The call-button service is the latest in a string of VNA innovations. Patients wear the button on a lanyard or clip it to their belt.
“To activate it, a patient simply presses the button and the call center answers, ‘WellSpan at Home. How may I help you?’” said Mike Hamaker, president of WellSpan VNA Home Care.
Unlike some other monitoring services, WellSpan at Home is available for more than just emergencies. Patients can press it for any issue, including questions about their medications or upcoming doctor appointments. They can even get help calling a taxi, or having groceries delivered.

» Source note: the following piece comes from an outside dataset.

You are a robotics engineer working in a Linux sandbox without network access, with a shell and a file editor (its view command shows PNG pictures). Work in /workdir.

Operators at the Michigan-based call center access only basic patient information. For health care questions, they connect the caller with a WellSpan medical professional. Hamaker said the monitoring technology has improved since VNA debuted the service last year.
“Now the button is completely portable, so if a patient goes to Florida for example, they can just take it with them,” he said.
Some monitoring features don’t even require a button push.
“If the device moves downward at a significant rate of speed, it automatically prompts the call center to check and see if the patient fell,” he explained.
VNA nurses distribute roughly 150 call buttons per month. WellSpan covers the first 60 days of service. Patients who wish to keep it afterward pay $39.95 per month.
Hamaker said that for some low-income patients, WellSpan continues to cover the cost beyond the 60-day trial period.
“We quickly learned that the true value of this service is not in its revenue stream, but in the patient satisfaction, and in the avoidance of future readmissions,” he said. “We know that by avoiding one rehospitalization, we’ve paid for a patient’s call button for five years.”
He noted that many ED visits stem from behavioral health issues. Older patients living alone are particularly vulnerable to depression and loneliness. A call-button service can help ease their anxiety.
“The call center is fine with talking to a patient for 25 or 30 minutes, simply reassuring them,” he said.
Home care is verging on a digital transformation, he said, with better efficiency and outcomes.
“The call button is one of several new accessibility tools for managing populations of patients. The technology is coming to you, in your home.”